The premiere double episode was watched initially by 750,000 viewers excluding online viewers in Norway (a market share of 45%), with its Total Screen rating reaching 1.322 million viewers when online viewings over a longer period are included. There were over 1 million total viewers for every episode of the series. The final episode was watched by 703,000 viewers on its initial broadcast, with its total audience expected to reach 1.2 million.

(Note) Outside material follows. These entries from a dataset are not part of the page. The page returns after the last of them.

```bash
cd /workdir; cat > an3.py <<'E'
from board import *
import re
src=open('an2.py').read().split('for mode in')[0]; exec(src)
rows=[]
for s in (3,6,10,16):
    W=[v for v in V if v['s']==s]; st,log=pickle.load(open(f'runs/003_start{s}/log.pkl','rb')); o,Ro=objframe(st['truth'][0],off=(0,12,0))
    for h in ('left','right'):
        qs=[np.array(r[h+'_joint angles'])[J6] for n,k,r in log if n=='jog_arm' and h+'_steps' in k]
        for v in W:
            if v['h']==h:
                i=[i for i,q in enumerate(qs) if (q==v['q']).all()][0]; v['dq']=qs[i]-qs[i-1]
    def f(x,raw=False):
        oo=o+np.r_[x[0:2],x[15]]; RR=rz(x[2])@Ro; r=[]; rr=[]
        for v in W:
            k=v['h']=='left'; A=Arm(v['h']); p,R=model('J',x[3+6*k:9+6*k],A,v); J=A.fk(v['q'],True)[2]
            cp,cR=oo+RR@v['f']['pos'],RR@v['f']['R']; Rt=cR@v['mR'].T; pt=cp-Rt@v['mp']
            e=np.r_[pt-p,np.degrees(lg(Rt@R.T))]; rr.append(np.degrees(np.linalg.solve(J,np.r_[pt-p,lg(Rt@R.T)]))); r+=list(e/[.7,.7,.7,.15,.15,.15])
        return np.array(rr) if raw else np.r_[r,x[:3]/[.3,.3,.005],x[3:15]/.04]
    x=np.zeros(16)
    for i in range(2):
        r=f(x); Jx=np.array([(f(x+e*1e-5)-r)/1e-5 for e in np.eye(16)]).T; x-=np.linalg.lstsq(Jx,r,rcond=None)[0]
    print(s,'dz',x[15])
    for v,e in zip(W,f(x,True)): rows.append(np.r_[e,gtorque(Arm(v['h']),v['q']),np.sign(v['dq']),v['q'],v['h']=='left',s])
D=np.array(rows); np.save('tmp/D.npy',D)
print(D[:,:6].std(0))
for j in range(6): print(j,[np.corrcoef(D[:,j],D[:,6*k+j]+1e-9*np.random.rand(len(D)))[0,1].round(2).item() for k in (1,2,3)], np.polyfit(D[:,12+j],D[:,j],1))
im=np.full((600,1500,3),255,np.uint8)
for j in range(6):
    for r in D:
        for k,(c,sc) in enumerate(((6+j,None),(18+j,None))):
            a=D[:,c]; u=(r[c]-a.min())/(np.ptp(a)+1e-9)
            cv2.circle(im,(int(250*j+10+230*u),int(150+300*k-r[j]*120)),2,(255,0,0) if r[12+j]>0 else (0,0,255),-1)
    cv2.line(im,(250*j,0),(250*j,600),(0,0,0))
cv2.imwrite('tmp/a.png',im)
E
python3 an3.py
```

The series was nominated for the 2016 Prix Italia in the TV drama category. It won the 2016 Prix Europa Media Award for Best European TV movie/mini-series, and in 2017, it won the Rose d'Or in the Drama Series category.

==Episodes==

| No. | Title | Directed by | Written by | Original airdate (Norway) | Netflix airdate |
|---|---|---|---|---|---|
| 1 | "Episode 1.1" | Per-Olav Sørensen | Mette M. Bølstad & Stephen Uhlander | 25 September 2016 | 13 December 2016 |
| 2 | "Episode 1.2" | Per-Olav Sørensen | Mette M. Bølstad & Stephen Uhlander | 25 September 2016 | 13 December 2016 |
| 3 | "Episode 1.3" | Per-Olav Sørensen | Mette M. Bølstad & Stephen Uhlander | 2 October 2016 | 13 December 2016 |
| 4 | "Episode 1.4" | Per-Olav Sørensen | Mette M. Bølstad & Stephen Uhlander | 9 October 2016 | 13 December 2016 |
| 5 | "Episode 1.5" | Per-Olav Sørensen | Mette M. Bølstad & Stephen Uhlander | 16 October 2016 | 13 December 2016 |
| 6 | "Episode 1.6" | Per-Olav Sørensen | Mette M. Bølstad & Stephen Uhlander | 23 October 2016 | 13 December 2016 |
| 7 | "Episode 1.7" | Per-Olav Sørensen | Mette M. Bølstad & Stephen Uhlander | 30 October 2016 | 13 December 2016 |
| 8 | "Episode 1.8" | Per-Olav Sørensen | Mette M. Bølstad & Stephen Uhlander | 6 November 2016 | 13 December 2016 |

==Awards and nominations==

| Year | Organization | Category | Result | Ref. |
| 2016 | Prix Italia | TV drama | Nominated |  |
| Prix Europa | Best European TV movie/mini-series | Won |  |
| 2017 | Gullruten | Best TV drama | Nominated |  |
| Rose d'Or | Drama series | Won |  |

==Home Video==

Nobel was released on DVD in the UK on 12 November 2018.